Grant your Cluster Access to your Docker Registry

Your LKE Cluster will also need to authenticate to your Docker registry in order to pull images from it. In this section, you will create a Kubernetes Secret that you can use to grant your cluster’s kubelet with access to your registry’s images.

  1. Create a secret to store your registry’s authentication information. Replace the option values with your own registry’s details. The --docker-username and --docker-password should be the username and password that you used when generating credentials using the htpasswd utility.

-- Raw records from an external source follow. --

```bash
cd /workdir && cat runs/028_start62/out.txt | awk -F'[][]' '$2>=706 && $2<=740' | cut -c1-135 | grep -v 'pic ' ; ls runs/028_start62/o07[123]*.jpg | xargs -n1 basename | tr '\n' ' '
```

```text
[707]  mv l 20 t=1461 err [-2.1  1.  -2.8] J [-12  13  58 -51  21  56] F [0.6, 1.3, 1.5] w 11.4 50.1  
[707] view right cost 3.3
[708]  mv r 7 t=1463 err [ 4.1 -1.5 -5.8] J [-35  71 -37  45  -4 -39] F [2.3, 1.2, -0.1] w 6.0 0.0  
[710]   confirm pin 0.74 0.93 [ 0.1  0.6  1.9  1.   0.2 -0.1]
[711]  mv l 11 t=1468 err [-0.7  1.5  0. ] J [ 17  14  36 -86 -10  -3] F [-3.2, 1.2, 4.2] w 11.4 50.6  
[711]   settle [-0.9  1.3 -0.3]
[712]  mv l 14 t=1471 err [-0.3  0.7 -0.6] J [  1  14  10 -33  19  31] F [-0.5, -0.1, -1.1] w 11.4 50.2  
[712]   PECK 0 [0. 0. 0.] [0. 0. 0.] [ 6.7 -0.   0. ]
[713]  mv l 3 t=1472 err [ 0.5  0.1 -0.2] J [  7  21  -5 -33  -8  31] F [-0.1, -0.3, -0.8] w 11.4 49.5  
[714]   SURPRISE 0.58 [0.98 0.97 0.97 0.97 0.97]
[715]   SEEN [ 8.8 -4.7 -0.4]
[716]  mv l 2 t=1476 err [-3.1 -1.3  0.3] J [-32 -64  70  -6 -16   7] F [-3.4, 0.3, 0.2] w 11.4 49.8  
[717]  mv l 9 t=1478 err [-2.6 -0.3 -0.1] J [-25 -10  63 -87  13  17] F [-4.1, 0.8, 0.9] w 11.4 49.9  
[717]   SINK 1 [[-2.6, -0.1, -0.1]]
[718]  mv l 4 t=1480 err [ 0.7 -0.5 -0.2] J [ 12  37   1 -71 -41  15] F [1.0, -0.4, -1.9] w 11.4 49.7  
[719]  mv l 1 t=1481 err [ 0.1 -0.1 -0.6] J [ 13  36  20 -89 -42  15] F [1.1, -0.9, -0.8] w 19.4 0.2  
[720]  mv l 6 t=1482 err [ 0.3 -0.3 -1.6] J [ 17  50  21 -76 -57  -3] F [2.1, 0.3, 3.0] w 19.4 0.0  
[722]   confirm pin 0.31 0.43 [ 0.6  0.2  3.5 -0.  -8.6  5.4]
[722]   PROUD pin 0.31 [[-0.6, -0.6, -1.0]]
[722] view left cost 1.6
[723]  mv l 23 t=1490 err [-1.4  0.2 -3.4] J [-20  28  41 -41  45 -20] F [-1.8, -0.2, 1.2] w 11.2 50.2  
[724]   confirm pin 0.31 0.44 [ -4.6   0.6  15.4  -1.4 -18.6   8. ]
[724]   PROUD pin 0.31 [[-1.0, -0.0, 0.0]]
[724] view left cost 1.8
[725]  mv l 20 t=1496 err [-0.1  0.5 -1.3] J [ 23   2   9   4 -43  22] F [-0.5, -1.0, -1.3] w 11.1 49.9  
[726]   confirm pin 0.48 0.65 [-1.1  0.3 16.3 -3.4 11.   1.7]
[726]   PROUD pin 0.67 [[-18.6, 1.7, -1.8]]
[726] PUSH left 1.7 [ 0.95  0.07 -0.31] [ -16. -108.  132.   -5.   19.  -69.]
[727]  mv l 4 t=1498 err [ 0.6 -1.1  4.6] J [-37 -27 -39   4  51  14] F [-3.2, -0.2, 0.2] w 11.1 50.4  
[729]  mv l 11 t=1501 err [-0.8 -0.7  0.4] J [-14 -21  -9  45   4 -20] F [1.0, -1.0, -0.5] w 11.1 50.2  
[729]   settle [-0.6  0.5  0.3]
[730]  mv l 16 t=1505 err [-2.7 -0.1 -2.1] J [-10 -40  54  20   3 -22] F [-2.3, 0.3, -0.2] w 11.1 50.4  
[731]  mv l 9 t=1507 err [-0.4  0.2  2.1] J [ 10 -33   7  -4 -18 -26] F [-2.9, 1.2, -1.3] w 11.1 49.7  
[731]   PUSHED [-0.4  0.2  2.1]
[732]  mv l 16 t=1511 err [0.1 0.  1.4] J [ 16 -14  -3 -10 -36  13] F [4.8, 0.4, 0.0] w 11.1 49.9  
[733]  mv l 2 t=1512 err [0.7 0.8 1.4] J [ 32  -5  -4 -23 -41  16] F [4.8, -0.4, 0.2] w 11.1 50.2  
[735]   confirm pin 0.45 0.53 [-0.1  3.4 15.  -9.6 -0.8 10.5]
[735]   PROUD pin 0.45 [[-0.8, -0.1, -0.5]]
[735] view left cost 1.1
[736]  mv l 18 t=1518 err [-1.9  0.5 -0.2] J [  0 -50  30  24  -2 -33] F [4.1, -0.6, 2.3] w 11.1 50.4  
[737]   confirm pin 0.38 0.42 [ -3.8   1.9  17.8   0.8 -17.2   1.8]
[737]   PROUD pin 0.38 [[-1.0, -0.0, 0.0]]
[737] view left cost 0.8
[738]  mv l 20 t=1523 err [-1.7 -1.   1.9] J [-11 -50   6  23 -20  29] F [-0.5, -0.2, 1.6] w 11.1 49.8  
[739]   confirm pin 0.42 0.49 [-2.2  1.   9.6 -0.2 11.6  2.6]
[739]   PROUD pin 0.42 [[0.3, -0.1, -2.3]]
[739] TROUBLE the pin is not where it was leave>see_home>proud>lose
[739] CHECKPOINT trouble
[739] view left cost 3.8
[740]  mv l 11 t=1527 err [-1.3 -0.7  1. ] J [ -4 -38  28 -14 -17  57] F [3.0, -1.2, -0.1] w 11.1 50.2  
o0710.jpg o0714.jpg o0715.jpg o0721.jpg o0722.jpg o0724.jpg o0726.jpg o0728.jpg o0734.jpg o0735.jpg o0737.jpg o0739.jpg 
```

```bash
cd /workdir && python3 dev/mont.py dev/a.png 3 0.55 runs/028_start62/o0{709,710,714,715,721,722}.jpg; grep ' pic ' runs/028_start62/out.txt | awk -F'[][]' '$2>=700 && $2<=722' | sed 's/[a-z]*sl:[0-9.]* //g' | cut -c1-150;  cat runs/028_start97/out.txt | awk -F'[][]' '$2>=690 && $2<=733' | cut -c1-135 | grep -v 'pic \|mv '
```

    kubectl create secret docker-registry regcred \
      --docker-server=registry.example.com \
      --docker-username=example_user \
      --docker-password=3xampl3Passw0rd \
      --docker-email=user@example.com

Configure your Docker Registry

Before deploying the Docker Registry Helm chart to your cluster, you will define some configurations so that the Docker registry uses the NGINX Ingress controller, your registry Object Storage bucket, and your cert-manager created TLS certificate. See the Helm Chart’s official documentation for more information about registries.

Note
If you have not yet generated an Object Storage key pair and created an Object Storage bucket to store your registry’s images, do so now before continuing with the rest of this section.
  1. Create a new file named docker-configs.yaml using the example configurations. Ensure you replace the following values in your file:

    • ingress.hosts with your own Docker registry’s domain
    • ingress.tls.secretName with the name you used when creating your Certificate
    • ingress.tls.hosts with the domain for which you wish to secure with your TLS certificate.
    • secrets.s3.accessKey with the value of your Object Storage account’s access key and secrets.s3.secretKey with the corresponding secret key.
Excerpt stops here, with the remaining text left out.